Economic anxiety

Posted: Sunday, January 12, 2003

President Bush, gearing for reelection, is urging Congress to pass his new tax cut plan. The center of his plan, a corporate dividend tax elimination, he argues, will boost the American economy by stimulating the investor class, and create new jobs. The plan is not wise, from what we learn in today's economic recession, I believe, that by unreasonably boosting the investor class, we risk more and more of our before-diverse economy onto Wall Street. We make ourselves more vulnerable to the whims of the boom and bust, bear and bull market, in a time where the American economy already depends on the Street at an historically high level. Just as much as it can create jobs, it can take them away as we see in today's recession, and it will thus increase anxiety in an already anxious America. I believe it's extremely agitating to live in a constant cycle of unsustainable bubbles and dark recessions.

But what's life beyond the market? What's life beyond "quick growth, acceleration, productivity, productivity, productivity?" I believe that right here, in Juneau and Southeast, we must try new things to steady the economy, and steady ourselves.

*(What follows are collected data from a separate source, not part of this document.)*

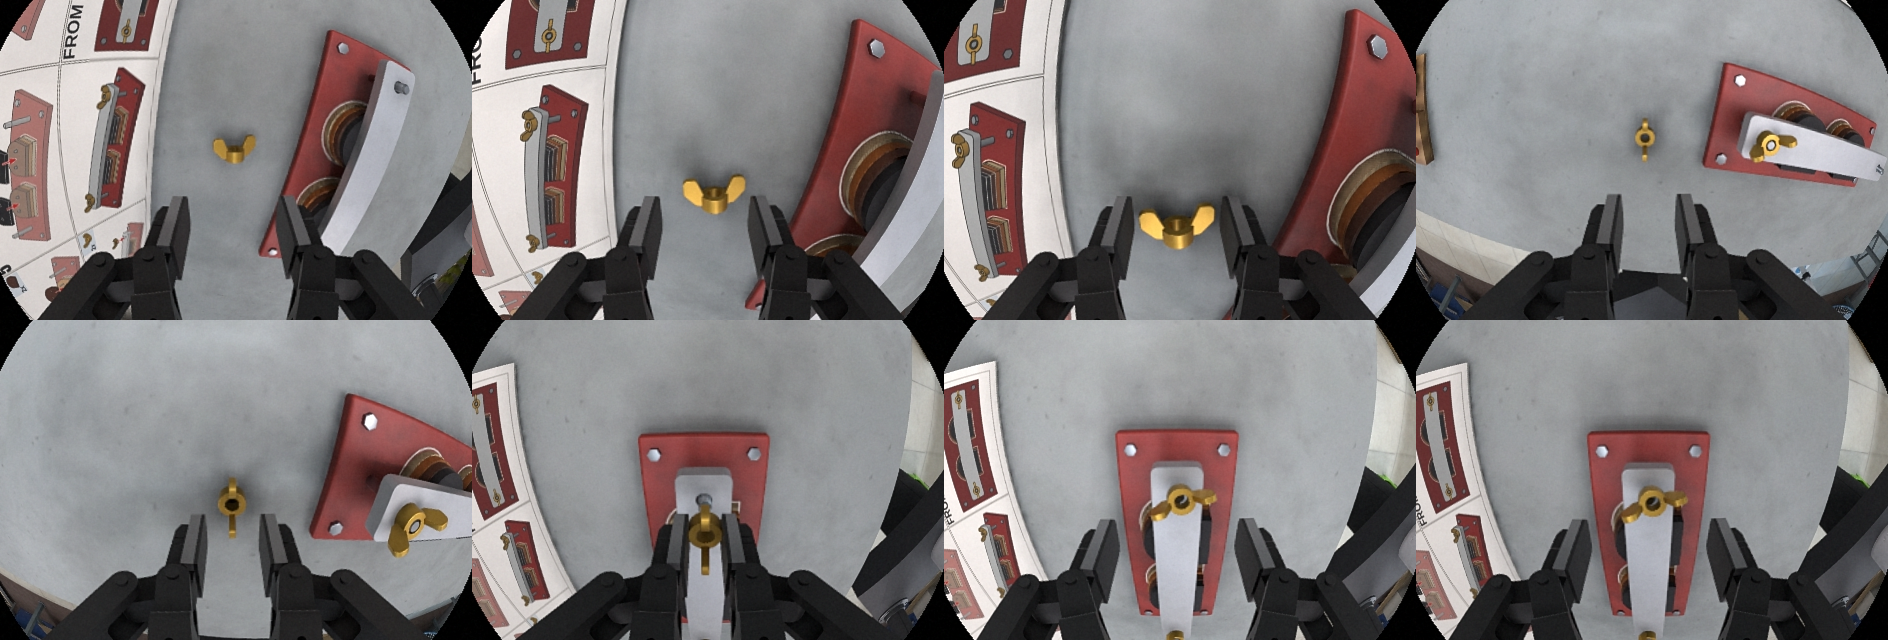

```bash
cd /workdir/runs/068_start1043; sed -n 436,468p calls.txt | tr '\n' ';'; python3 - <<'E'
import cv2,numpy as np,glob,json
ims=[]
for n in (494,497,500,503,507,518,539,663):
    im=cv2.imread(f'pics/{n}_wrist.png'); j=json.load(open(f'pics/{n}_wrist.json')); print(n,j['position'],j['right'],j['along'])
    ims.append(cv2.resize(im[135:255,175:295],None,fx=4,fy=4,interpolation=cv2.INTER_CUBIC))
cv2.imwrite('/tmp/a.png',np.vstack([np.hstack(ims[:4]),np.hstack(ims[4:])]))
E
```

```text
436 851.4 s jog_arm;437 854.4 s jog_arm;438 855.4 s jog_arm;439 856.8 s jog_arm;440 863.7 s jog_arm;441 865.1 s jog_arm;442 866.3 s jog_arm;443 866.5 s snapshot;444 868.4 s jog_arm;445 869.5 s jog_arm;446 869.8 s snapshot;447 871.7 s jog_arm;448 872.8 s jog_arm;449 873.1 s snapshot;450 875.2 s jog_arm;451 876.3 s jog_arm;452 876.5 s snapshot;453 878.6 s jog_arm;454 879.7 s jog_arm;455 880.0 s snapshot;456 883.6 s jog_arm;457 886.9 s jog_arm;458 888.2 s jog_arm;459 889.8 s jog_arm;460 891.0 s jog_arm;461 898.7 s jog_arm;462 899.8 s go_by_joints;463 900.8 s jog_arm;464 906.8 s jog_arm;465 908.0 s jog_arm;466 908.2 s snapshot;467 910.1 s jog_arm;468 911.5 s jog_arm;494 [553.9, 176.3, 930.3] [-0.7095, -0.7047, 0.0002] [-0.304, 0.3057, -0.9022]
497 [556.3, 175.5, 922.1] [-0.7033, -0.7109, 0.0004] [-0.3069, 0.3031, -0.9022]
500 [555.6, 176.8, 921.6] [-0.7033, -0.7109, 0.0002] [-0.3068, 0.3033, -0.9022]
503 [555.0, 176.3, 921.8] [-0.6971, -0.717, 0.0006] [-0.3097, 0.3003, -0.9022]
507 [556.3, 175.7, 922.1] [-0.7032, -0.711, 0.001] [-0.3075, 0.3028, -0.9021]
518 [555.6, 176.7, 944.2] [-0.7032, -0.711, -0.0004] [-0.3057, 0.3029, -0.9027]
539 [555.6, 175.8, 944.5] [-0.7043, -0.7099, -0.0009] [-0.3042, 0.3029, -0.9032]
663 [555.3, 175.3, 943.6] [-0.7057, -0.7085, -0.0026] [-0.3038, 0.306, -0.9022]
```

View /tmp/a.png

Here's a social-economic experiment: Why not look at altering some of our economic benchmarks, such as high school and college? My proposal would be to encourage high school juniors and seniors to take a second look at their learning, public education, and take a year off before deciding to go straight to college.

After graduating high school in 2000, after constant pressure to sign up for college, and basically living in fear and anxiety and lack of learning, I decided finally not to go straight to college. I took some time off. It was difficult, all my friends going off, and me basically sticking behind and becoming a "bum" in Juneau. The impression my friends gave was that somehow I was dropping off the face of the Earth. "What are you doing", I was always conspicuously asked.

But I felt I needed something that the economic system (that passes for "education") was not offering me support to live how I choose, learning at my own pace, and living in quiet patience. Since 2000, I've accomplished a few things, and learned a few things, but I consider my greatest accomplishment my ability to live a day in joy and quiet, not agitation and anxiety. I did not get support in the system of over-trifled, over-busied, and over-stimulated American economy and culture.

The path to stability, in our personal lives and economy, I believe will require slowing down and thinking things over. So, take some time off, we're not economic drones.